Das kann man so sehen. Eine wirkliche Chance, die absolute Mehrheit zu kriegen, hat es seither für die SPD nicht gegeben. Insofern war das, was ich gemacht habe, ein riskantes Spiel. Riskant allerdings nur, wenn man das Erreichte wirklich als Fortschritt ansieht. Ich bin aber auch heute der Meinung, dass das 76er Gesetz keinen wirklichen Fortschritt gebracht hat. Ich glaube allerdings auch, dass die Montanmitbestimmung ihre Bewährungsprobe nicht bestanden hat.

Warum?
Der erste Grund ist die Auseinandersetzung um die Stilllegung der Krupp-Hütte Rheinhausen 1989. Mitbestimmung bedeutet immer auch ein Stück Verbindlichkeit für die Arbeitnehmer. Die ist in Rheinhausen zerstört worden. Da haben die Leute ihren eigenen Arbeitsdirektor mit Eiern beworfen und ihren Erfolg auf der Straße gesucht.
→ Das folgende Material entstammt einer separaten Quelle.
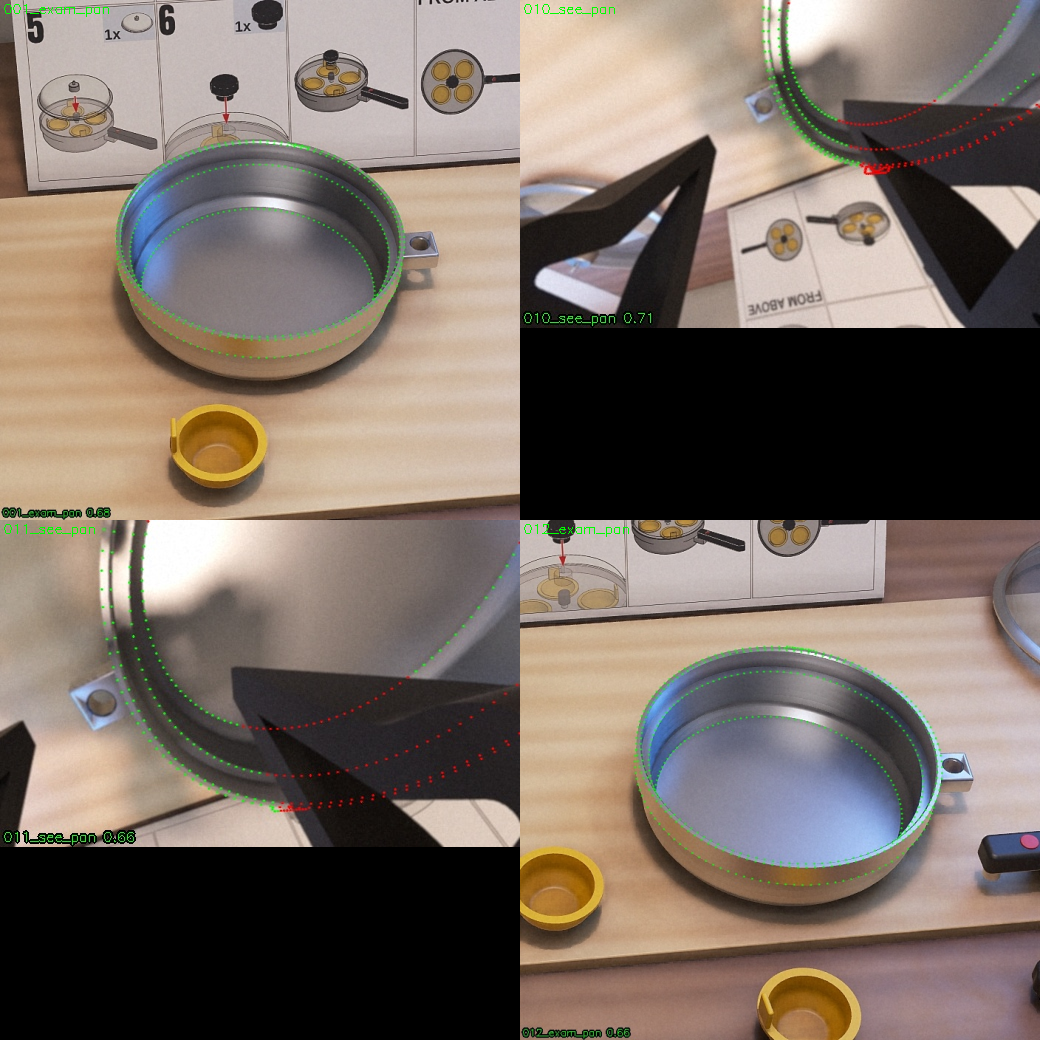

Das ist mit Mitbestimmung nicht vereinbar. Selbst wenn es so gewesen wäre, dass die Arbeitnehmervertreter im Aufsichtsrat dagegen gestimmt haben und der neutrale Mann den Ausschlag gegeben hat, hätte man sich an die Spielregeln halten und die Entscheidung akzeptieren müssen. Wer das nicht will, darf keine Mitbestimmung fordern. Noch schlimmer ist der zweite Punkt: Wenn die Mitbestimmer noch nicht einmal den Versuch machen, Abzockereien wie bei Mannesmann zu verhindern, sollten wir die Finger davon lassen.





Zur Person
Friedhelm Farthmann, Jahrgang 1930, startete seine gewerkschaftlich-politische Karriere 1961 als Referent für Arbeits- und Wirtschaftsrecht im damaligen Wirtschaftswissenschaftlichen Institut (WWI) des DGB, dessen Geschäftsführer er nach der Umbenennung in Wirtschafts- und Sozialwissenschaftliches Institut (WSI) von 1971 bis 1975 war.

Von 1966 bis 1971 war er als Leiter der Abteilung Mitbestimmung, 1969 umbenannt in Abteilung Gesellschaftspolitik, beim DGB-Bundesvorstand die einflussreiche Drehscheibe der DGB-Kampagne für die Ausweitung der Montanmitbestimmung auf die gesamte Wirtschaft.

Auch als SPD-Bundestagsabgeordneter (1971-1975) war er einer der engagiertesten Verfechter der paritätischen Mitbestimmung. 1975 wechselte er als Arbeitsminister in die nordrhein-westfälische Landesregierung - ein Amt, das er zehn Jahre innehatte. Von 1985 bis 1995 war er Fraktionsvorsitzender seiner Partei im Düsseldorfer Landtag.